Negli anni il paese è divenuto un simbolo di riscatto. L’accoglienza migliore nella regione più povera, la trasparenza amministrativa, in un contesto come quello della Locride, tristemente noto per il peso della criminalità organizzata. Non è un paradiso, i conflitti e le difficoltà ci sono, si discute anche affannosamente. Sono diventate quattro le associazioni che si occupano di accoglienza ed aumenta di anno in anno il numero delle persone che vorrebbero fermarsi. I fondi dello Sprar spesso arrivano in ritardo, sono pochi e per molti profughi è difficile trovare lavoro. C’è chi a malincuore se ne è andato alla ricerca di futuro nel Nord Europa e chi è rimasto, per scelta o per costrizione. «Abbiamo però attraversato fasi molto critiche – riprende il sindaco – Con lo Sprar riceviamo 24 euro al giorno come contributo per ogni ospite. Con questi soldi si deve provvedere a tutto, dalla casa al cibo, dalle utenze alle spese per viaggi, documenti, rinnovo dei permessi, eccetera. Arrivavano e arrivano poi con un ritardo impossibile. E con ritardo arrivano anche i bonus con cui i rifugiati debbono sopravvire: 250 euro al mese se da soli, 230 a persona se si è un nucleo familiare con un figlio e via a scalare. Noi non accettiamo la logica della separazione. A Torino i rifugiati vivono ammassati in due grossi centri in aperta campagna. Da noi hanno ogni famiglia un piccolo appartamento e si conquistano una propria autonomia. Per ovviare ai ritardi, abbiamo cominciato a stampare banconote. Le prime raffiguravano Gandhi, Che Guevara, Peppino Impastato, ora ne abbiamo di nuove con Antonio Gramsci, Vittorio Arrigoni, Franca Rame, Franco Basaglia. Ne abbiamo fatte anche per Peppe Valerioti, il dirigente del Pci che nel 1980, dopo una vittoria elettorale, venne ucciso dalla mafia e per Dino Frisullo, l’amico antirazzista che era con noi quando arrivavano i primi kurdi. I commercianti accettano queste banconote perché sanno ormai che non appena arrivano i fondi, potranno riavere l’equivalente in euro. Così, in tempo di crisi sosteniamo anche la micro economia locale e non lasciamo spazio a illegalità. E poi, invece che portare ai rifugiati le buste della spesa, è dignitoso metterli in condizione di gestirsi le poche risorse in base a proprie scelte».
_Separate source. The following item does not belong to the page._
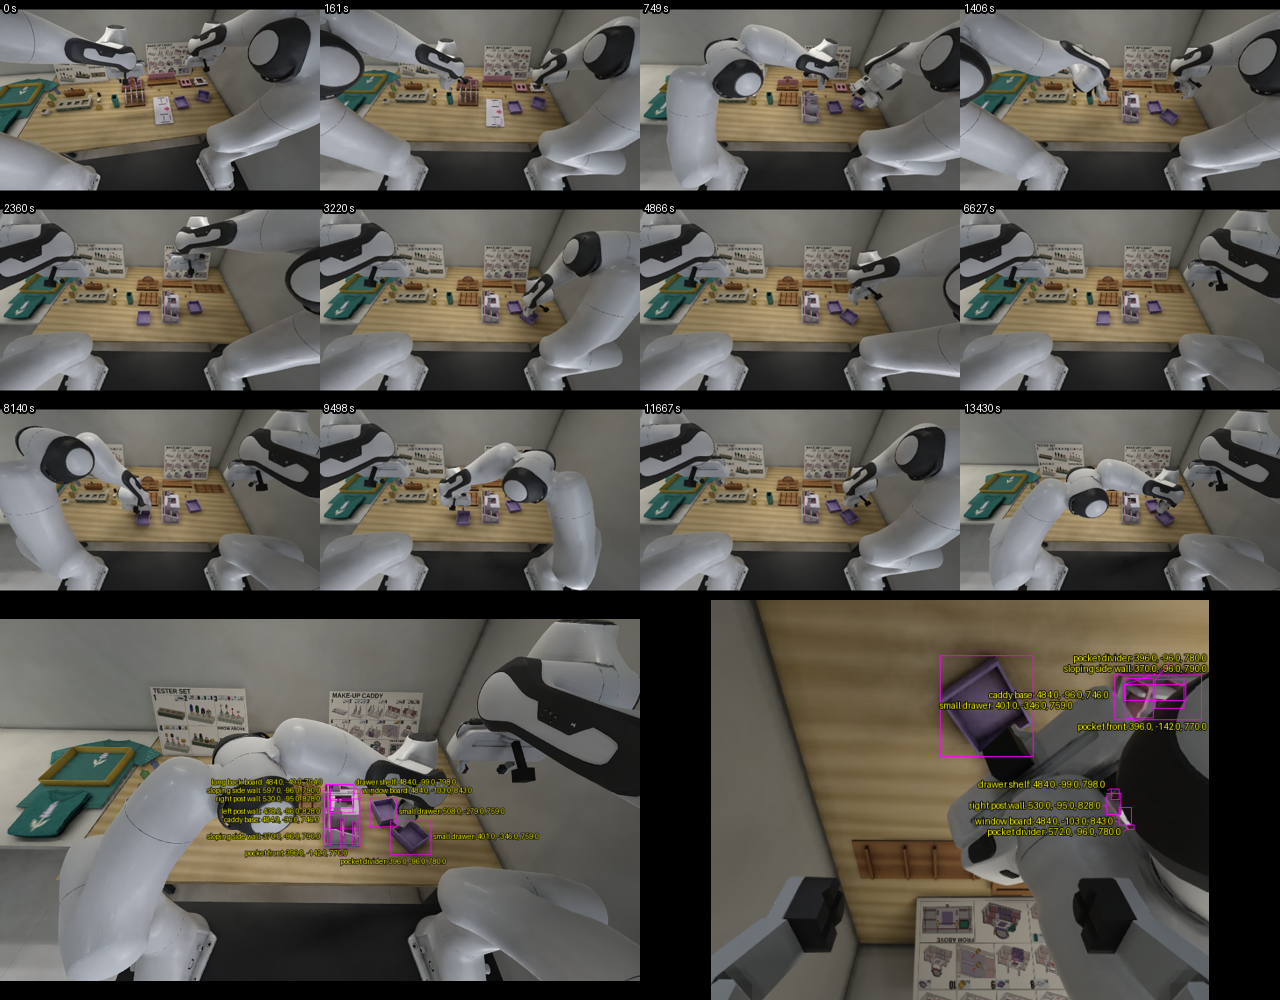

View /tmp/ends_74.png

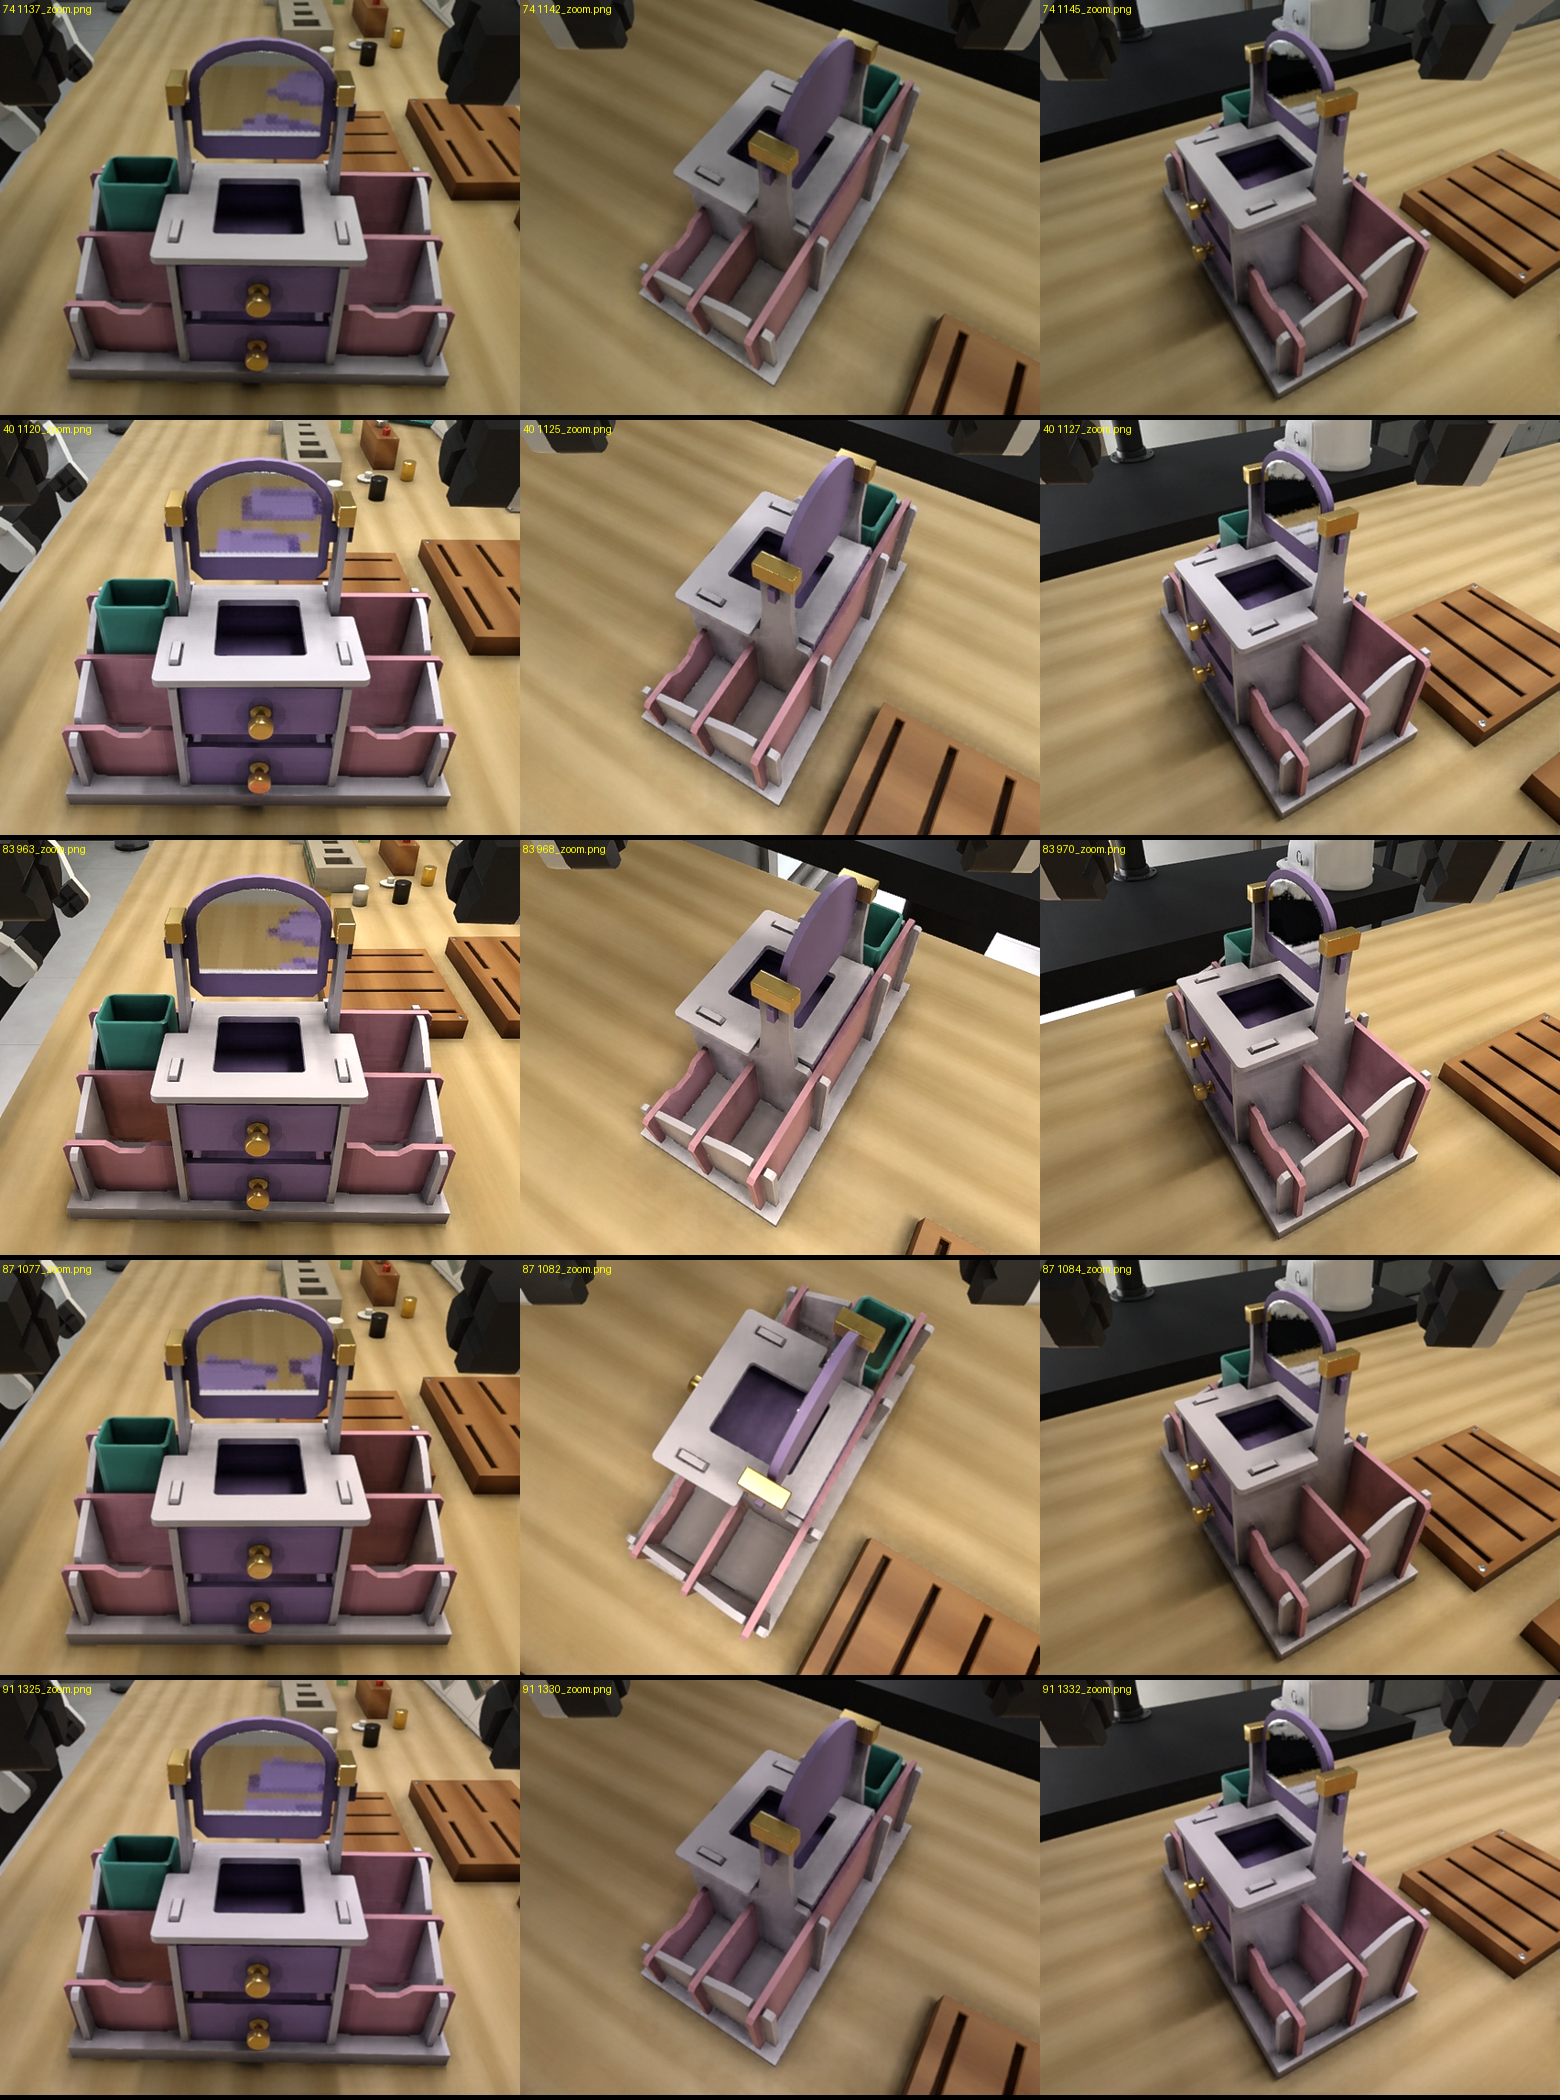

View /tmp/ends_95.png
Oggi i rifugiati a Riace sono circa 250, tanti in rapporto alla popolazione locale, eppure non si lanciano allarmi sociali. Problemi ce ne sono stati nel 2012, a seguito dell’Emergenza Nord Africa: «Hanno affidato, sotto il governo Berlusconi, tutto alla Protezione Civile facendo lievitare i costi (46 euro al giorno per profugo) – riprende Lucano – Un business che in Sicilia ha portato a mostri come il Cara di Mineo e che da noi ha fatto si che la protezione civile calabrese affidasse i progetti Sprar ad alberghieri improvvisati, casualmente tutti amici di Scopelliti (il presidente della Regione ndr). Non avevano neanche le autorizzazioni e ammassavano le persone per fare più soldi. Dopo un anno è saltato tutto e hanno cominciato a non pagare più i comuni. I supermercati non accettavano più i bonus, noi non potevamo dar da mangiare ai figli dei rifugiati e come sindaci che abbiamo scelto l’accoglienza, abbiamo iniziato uno sciopero della fame. E abbiamo vinto».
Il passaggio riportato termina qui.